When the chips are down, sometimes you have to improvise.
At least that’s what one California woman discovered this week when a bellicose bear painfully interrupted her outdoor evening nap.
The woman was catching forty winks in a backyard in Sierra Madre, Los Angeles County, Monday night when the bear attacked and bit her, the Mercury News reports.
Grabbing the nearest object to hand – her laptop – she hit the bear and managed to scare it off – though it’s not clear whether the high-tech weapon was properly backed up.

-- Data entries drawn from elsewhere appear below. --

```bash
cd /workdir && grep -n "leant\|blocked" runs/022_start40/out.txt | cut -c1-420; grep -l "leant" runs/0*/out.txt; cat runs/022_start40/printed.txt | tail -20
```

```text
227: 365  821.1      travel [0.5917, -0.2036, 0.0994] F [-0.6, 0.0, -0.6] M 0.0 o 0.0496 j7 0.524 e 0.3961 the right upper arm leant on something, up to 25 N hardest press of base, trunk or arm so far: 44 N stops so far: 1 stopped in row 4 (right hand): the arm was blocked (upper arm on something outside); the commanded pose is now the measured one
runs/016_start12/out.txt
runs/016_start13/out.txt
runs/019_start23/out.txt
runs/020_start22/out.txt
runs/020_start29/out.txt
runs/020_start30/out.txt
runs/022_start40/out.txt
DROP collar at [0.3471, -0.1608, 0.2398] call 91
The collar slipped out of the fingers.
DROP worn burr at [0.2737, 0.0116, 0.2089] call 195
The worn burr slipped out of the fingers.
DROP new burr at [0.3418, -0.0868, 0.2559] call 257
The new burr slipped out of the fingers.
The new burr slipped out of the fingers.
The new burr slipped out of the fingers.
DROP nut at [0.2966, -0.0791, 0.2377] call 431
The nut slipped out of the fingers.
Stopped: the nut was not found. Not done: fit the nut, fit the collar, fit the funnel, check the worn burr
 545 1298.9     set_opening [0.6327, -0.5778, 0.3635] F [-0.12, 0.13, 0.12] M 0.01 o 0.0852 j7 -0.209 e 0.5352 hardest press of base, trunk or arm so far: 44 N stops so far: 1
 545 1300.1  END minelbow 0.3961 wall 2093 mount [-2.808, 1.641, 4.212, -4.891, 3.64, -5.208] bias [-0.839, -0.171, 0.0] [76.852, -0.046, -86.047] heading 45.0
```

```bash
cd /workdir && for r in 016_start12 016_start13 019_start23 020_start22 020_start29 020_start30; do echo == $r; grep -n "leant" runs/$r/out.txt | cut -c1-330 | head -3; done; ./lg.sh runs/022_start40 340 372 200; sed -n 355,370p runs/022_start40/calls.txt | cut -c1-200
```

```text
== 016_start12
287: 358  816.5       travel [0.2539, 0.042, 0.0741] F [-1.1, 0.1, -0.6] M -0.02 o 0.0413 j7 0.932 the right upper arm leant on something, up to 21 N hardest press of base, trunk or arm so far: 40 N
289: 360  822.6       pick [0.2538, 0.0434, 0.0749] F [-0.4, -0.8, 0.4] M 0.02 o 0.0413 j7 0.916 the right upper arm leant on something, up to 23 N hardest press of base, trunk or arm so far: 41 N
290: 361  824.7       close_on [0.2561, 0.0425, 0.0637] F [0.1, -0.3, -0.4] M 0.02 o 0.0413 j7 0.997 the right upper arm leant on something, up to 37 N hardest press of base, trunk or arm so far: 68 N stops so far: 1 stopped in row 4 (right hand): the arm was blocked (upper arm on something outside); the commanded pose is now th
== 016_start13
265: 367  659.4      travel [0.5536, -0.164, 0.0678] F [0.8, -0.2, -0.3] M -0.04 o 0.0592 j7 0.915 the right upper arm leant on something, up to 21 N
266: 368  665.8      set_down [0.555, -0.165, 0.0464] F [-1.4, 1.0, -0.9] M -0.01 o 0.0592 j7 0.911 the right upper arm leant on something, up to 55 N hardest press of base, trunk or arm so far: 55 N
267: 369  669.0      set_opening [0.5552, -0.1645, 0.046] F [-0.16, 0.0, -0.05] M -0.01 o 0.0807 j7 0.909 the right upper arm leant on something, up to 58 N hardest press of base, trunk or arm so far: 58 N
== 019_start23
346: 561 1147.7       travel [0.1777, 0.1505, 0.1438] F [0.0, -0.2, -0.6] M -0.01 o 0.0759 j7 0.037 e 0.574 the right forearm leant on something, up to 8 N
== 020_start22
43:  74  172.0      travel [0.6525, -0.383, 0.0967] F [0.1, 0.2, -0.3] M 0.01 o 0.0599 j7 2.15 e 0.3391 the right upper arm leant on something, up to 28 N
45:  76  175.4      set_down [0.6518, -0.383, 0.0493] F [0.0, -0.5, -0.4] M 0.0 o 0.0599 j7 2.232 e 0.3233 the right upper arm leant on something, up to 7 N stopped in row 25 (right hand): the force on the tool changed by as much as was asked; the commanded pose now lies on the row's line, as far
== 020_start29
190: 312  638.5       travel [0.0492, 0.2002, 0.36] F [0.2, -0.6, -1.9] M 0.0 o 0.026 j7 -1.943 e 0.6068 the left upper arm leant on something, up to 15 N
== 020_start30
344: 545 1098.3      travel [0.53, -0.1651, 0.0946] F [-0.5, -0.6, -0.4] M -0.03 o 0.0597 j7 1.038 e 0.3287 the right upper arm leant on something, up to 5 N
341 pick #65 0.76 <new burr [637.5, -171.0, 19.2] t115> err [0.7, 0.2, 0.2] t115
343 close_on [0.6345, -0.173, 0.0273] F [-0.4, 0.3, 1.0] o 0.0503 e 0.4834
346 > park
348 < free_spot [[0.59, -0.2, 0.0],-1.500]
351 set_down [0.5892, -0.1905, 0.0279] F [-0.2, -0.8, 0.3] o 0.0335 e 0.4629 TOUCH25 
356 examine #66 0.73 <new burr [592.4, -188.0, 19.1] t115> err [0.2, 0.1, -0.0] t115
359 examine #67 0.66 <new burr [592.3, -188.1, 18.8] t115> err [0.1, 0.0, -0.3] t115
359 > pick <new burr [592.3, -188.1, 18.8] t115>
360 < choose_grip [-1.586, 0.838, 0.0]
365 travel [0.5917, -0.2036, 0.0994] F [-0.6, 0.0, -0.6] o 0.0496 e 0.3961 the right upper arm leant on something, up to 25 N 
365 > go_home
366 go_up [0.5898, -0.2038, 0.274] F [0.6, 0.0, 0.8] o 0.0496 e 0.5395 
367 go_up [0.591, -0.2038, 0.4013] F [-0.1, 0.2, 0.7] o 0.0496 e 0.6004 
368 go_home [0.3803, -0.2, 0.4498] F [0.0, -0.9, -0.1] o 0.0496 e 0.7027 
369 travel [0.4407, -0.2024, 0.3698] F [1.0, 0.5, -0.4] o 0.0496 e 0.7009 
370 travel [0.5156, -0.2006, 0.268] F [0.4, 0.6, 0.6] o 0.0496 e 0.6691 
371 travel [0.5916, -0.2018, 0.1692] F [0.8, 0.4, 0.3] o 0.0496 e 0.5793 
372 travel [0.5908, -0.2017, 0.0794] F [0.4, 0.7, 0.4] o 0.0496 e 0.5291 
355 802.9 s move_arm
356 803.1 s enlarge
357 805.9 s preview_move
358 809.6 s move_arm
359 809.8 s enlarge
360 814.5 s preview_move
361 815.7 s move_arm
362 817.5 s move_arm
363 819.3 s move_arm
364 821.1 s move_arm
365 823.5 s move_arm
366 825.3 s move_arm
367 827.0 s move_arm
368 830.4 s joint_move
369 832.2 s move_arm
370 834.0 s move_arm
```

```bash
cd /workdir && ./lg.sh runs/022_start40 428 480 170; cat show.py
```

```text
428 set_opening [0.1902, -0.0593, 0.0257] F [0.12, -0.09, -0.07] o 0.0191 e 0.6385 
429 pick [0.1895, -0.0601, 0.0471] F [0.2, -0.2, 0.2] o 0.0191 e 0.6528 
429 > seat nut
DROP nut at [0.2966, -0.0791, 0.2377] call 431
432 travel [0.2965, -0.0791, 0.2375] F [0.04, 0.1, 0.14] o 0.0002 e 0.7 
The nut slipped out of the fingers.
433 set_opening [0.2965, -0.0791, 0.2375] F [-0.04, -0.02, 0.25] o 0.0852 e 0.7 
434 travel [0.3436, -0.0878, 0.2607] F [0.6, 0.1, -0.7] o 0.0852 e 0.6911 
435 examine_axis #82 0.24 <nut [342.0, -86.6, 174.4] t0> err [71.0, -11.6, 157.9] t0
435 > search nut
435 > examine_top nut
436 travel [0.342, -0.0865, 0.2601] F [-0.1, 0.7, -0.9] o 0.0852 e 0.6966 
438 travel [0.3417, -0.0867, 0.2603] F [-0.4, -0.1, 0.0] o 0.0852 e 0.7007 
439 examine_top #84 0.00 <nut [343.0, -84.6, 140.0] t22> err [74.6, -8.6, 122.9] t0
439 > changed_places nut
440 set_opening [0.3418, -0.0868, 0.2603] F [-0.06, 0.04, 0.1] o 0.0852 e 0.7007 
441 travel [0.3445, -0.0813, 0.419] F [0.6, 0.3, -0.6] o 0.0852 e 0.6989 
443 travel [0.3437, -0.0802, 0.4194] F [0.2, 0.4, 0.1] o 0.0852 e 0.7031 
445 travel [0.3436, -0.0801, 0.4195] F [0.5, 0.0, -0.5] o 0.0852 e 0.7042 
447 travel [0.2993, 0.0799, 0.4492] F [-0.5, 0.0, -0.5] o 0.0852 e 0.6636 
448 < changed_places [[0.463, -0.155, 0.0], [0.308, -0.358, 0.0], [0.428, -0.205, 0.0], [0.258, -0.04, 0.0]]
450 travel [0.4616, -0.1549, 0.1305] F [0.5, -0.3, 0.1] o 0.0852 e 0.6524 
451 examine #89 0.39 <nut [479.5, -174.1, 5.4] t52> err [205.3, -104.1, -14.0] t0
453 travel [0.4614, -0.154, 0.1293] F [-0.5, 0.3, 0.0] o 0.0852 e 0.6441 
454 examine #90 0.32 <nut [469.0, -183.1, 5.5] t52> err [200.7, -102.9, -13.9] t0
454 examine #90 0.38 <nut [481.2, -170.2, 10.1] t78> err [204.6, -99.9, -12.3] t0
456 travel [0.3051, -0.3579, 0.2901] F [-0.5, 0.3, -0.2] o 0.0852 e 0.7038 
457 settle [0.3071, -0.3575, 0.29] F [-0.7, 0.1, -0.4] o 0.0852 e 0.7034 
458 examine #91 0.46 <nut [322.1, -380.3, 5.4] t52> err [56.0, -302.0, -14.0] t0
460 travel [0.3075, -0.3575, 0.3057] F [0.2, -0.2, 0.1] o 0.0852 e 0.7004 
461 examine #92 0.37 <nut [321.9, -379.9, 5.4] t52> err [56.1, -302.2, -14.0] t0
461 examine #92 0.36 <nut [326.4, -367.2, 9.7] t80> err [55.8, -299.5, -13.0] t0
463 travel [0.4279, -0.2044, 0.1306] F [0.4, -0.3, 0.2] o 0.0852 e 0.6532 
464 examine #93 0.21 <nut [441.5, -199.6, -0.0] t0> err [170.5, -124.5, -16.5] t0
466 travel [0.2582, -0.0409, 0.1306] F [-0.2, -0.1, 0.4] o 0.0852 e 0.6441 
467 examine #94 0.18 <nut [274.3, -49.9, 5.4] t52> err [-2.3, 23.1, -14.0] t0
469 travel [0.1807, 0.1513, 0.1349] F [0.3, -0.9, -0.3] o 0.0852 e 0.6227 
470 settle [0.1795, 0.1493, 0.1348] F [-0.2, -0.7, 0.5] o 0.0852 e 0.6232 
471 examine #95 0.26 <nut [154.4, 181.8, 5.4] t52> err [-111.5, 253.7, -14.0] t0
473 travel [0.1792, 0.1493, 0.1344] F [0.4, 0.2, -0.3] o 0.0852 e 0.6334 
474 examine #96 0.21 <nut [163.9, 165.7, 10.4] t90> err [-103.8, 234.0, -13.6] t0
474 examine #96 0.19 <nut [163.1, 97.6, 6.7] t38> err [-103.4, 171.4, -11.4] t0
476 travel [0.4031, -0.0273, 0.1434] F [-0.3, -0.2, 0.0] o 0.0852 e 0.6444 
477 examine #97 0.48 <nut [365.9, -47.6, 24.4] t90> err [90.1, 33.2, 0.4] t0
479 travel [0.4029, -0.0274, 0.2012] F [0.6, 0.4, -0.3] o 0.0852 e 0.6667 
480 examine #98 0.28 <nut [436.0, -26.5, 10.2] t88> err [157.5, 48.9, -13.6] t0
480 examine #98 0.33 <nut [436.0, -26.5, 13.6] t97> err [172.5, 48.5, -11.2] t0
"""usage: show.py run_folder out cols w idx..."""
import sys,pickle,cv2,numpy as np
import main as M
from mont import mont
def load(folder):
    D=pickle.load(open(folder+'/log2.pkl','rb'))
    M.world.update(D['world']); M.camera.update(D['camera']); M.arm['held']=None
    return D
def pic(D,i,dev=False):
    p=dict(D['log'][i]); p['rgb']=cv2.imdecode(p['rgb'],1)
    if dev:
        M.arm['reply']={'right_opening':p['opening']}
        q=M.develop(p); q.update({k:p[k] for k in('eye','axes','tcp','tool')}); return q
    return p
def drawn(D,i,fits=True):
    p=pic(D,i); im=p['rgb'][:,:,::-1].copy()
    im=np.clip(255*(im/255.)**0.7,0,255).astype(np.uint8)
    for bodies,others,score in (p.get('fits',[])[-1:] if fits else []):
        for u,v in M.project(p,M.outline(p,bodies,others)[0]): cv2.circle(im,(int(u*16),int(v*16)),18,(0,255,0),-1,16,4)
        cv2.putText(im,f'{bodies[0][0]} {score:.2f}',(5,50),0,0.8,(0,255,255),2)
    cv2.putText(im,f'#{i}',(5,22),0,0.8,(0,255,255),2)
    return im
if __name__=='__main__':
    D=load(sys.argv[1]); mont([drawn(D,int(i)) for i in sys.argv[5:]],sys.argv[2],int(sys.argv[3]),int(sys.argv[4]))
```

The woman required hospital treatment after suffering a bite wound to a leg and scratches to an arm and a leg, according to Captain Patrick Foy of the California Department of Fish and Wildlife.
Using samples from the bite wound, Fish and Wildlife identified the attacker as a light-colored juvenile weighing about 125 pounds, although an idenitikit sketch of the furry suspect is yet to be released.
If found and matched by DNA with the animal who bit the victim, the bear will be euthanized.
“Once an animal starts to attack and bite a human being, they view humans as prey,” Foy said. He also suggested that the bear in the Sierra Madre case may have viewed the woman as potential prey.
Police first learnt of the attack when they were contacted by hospital staff at 8:49 p.m., according to Sierra Madre police Sgt. Kyle Bailey.
Foy thinks that the woman fell asleep while working on the laptop which came to her rescue.
“The bear came to her side, began clawing at her arm and leg and bit her leg,” he said.
A Fish and Wildlife officer caught sight of the bear that night about 100 yards away, but the animal fled into the forest.
The last reported bear attack near the city was in 2019. In that incident, a man sleeping in the mountains was woken up by bear noises and suffered scratches to his face and arm after extending his hand so the bear could smell him.